Notice that, maybe counter-intuitively, this issue is completely unrelated to the convergence of the perturbation series: The perturbation series never converges for non-trivial theories!, neither for large nor for small non-zero coupling (see here for more on the general non-convergence of the perturbation series).

 

[Duong]

I see. My confusion is only due to the words "IR divergence", which I think must necessarily refer to taking the analytic adiabatic limit (which I also understand as not needed.)

Maybe you told me about this, but I forgot some important points:

• When the coupling is small, do we have a good justification to truncate the series (even for theories that work, e.g. QED)?
• As I understand, for a fixed physical process, an S-matrix scheme gives an expansion series in the couplings with coefficients being fixed numbers. We then do experiment to find out the values of the couplings. Then how do different S-matrix schemes, giving different expansion series now with necessarily same couplings values, all fit with experiments? i.e. how do different renormalization schemes all work when being compared with experiment?

 

[Urs Schreiber]

When the coupling is small, do we have a good justification to truncate the series (even for theories that work, e.g. QED)?

This is a bit of a black magic.

One thing that people do is called "optimal truncation" or "superasymptotics". Underlying this is a simple rule-of-thumb: Given an asymptotic series, find its smallest contribution, then truncate at this term, i.e. form the finite sum of terms up to this smallest one.
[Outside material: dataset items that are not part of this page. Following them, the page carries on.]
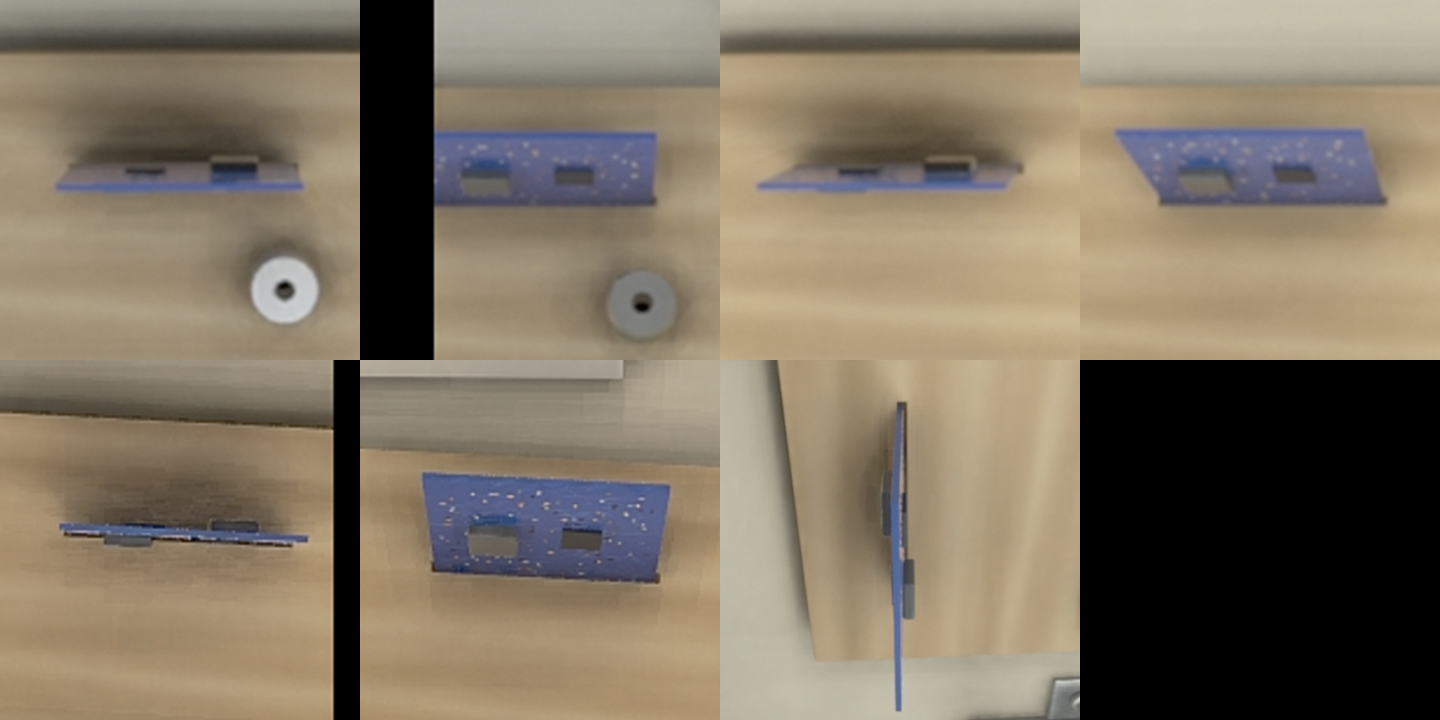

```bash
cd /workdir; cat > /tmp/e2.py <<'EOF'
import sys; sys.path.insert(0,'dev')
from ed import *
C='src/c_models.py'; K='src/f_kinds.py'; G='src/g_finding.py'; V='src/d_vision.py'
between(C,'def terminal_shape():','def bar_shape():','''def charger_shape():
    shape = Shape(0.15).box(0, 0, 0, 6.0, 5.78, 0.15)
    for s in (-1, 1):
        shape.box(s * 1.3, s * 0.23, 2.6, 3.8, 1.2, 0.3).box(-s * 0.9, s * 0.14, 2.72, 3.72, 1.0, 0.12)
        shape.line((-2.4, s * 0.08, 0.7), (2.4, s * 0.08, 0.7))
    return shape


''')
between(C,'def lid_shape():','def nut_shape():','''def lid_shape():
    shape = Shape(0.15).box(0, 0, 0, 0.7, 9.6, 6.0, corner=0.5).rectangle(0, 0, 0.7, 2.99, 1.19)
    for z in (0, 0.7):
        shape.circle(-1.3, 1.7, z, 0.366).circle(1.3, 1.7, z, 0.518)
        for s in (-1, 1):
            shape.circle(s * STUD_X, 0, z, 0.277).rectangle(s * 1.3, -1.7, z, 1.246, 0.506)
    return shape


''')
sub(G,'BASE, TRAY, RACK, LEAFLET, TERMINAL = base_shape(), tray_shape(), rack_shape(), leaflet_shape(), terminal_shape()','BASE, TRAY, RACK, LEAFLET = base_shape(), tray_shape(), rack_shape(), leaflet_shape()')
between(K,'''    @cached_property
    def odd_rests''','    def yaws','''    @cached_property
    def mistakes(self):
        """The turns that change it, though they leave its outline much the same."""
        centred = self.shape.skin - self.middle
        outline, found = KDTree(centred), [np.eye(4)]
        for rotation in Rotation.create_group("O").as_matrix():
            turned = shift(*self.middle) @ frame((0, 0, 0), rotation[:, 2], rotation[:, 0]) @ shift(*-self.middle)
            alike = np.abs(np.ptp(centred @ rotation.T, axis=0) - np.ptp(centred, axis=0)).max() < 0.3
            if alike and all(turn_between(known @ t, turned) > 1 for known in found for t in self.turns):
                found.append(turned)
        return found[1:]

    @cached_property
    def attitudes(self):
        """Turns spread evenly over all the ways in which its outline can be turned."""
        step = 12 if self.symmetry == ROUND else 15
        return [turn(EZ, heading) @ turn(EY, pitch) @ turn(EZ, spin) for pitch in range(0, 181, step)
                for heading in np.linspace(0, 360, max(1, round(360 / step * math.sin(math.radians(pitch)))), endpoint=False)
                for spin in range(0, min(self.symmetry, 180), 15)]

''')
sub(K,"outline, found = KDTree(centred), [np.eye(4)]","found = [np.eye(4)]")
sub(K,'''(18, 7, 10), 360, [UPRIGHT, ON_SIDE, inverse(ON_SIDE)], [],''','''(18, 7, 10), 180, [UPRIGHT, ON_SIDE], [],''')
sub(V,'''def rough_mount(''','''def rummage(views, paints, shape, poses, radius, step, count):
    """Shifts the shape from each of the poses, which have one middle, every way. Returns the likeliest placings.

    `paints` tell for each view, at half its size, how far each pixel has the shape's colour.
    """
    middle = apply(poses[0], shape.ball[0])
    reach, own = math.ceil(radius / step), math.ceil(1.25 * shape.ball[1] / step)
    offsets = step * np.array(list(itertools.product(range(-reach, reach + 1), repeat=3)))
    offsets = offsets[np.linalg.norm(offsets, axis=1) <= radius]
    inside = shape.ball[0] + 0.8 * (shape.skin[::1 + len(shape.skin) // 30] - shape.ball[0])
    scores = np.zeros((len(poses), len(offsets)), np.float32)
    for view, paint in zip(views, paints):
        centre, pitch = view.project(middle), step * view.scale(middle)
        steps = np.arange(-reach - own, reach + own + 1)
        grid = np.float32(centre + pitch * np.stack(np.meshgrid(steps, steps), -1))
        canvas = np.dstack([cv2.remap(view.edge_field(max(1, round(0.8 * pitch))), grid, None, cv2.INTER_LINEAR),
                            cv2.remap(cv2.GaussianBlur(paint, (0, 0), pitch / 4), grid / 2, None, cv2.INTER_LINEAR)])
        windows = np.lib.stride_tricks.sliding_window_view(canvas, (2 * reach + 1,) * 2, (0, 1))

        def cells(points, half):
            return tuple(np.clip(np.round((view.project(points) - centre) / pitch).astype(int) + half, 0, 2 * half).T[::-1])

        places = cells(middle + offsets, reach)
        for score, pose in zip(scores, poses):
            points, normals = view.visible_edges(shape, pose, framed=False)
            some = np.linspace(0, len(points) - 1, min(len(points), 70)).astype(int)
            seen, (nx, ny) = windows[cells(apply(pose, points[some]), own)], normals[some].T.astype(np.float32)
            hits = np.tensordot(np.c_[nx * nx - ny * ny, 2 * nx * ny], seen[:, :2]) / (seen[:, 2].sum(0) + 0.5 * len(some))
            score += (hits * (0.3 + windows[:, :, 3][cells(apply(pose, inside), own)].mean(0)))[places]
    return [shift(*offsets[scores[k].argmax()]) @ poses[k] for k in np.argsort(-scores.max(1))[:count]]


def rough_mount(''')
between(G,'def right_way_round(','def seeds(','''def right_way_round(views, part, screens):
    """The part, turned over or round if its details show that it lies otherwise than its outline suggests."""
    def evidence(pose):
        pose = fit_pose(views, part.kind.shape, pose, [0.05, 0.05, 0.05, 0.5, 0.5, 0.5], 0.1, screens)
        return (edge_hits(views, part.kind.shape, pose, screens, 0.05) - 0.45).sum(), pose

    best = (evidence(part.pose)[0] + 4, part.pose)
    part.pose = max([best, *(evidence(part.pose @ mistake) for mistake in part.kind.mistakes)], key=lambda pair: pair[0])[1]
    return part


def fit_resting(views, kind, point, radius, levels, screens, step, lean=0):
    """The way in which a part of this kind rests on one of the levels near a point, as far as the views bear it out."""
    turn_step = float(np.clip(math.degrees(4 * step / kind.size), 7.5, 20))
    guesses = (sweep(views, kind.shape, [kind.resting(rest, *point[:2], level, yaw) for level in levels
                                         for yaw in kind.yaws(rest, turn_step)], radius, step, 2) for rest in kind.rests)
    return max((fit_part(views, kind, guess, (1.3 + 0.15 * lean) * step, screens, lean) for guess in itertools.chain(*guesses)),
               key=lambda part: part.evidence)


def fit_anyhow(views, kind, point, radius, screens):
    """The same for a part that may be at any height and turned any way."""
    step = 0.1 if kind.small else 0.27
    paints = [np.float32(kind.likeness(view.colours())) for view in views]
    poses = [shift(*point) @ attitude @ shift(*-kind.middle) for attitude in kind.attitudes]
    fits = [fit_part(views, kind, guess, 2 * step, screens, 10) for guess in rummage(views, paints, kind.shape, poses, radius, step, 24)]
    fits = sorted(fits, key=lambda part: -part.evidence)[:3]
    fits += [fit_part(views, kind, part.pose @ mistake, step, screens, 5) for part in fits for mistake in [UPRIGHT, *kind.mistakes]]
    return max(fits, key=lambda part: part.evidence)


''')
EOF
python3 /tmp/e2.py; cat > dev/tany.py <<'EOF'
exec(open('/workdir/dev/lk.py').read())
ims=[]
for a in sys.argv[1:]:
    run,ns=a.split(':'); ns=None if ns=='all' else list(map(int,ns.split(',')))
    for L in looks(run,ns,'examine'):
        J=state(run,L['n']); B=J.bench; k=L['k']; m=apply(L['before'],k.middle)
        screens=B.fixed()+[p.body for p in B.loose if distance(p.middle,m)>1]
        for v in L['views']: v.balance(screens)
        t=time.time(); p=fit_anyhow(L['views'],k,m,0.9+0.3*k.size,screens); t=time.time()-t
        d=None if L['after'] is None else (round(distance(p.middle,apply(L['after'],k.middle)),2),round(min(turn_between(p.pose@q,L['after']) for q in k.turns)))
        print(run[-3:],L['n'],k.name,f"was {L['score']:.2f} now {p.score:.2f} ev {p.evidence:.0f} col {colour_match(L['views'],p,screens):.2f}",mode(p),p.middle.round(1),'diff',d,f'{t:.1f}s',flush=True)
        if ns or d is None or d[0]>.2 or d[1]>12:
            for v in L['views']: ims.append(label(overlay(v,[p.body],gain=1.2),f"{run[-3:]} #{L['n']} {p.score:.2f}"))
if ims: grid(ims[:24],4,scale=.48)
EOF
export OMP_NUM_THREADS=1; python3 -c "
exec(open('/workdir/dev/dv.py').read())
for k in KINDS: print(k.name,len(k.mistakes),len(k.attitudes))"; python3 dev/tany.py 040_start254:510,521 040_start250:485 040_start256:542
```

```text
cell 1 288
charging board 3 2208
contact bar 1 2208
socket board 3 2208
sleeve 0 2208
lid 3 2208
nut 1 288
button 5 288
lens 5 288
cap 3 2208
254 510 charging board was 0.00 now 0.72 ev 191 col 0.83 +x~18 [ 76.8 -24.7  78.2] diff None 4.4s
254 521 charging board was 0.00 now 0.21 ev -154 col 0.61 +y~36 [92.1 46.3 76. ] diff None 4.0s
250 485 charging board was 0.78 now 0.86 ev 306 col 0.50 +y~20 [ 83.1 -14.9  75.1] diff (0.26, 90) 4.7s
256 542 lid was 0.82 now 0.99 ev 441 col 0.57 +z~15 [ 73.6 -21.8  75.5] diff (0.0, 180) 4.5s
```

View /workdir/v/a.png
At least for some classes of asymptotic series one may prove that the resulting value is the closest to the "actual value" of any function with that asymptotic series. This black magic is called optimal truncation or superasymptotics, see here for pointers. Of course if one does not know the "actual value" (which is the situation of interest), then one still does not know how close one is to it, only that one is as close to it as possible by truncating the given asymptotic series.

If you are seriously interested in making sense of the asymptotic perturbation series, the keyword to go for is "resurgence of the trans-series" (here). I sketched some of this when we talked in Hamburg. It seems that people are slooowly making progress with this idea.

 

[Urs Schreiber]

As I understand, for a fixed physical process, an S-matrix scheme gives an expansion series in the couplings with coefficients being fixed numbers. We then do experiment to find out the values of the couplings. Then how do different S-matrix schemes, giving different expansion series now with necessarily same couplings values, all fit with experiments? i.e. how do different renormalization schemes all work when being compared with experiment?

Oh, they don't all fit experiment. Only one of them is supposed to be the right one in any given situation. But the point is that the space of renormalization constants is a countable sequence of affine spaces (see theorem 16.14) and picking any one S-matrix serves to pick one point in each of these affine spaces. This makes the affine spaces become vector spaces and allows to express any other (notably the physically correct) S-matrix now as a sequence of actual numbers (the renormalization constants) relative to the fixed "renormalization scheme".

This is an important subtlety, clarified by Epstein-Glaser back in 1973, which many practicing physicists do not appreciate: Without a choice of renormalization scheme, which is like a choice of coordinates on the space of renormalization parameters, there is no sense in which a renormalization parameter (a "quantum correction") is large or small.

 

[A. Neumaier]

then one still does not know how close one is to it,

Well, the error is typically of the order of the last term used or the first neglected term, though this is only a rule of thumb.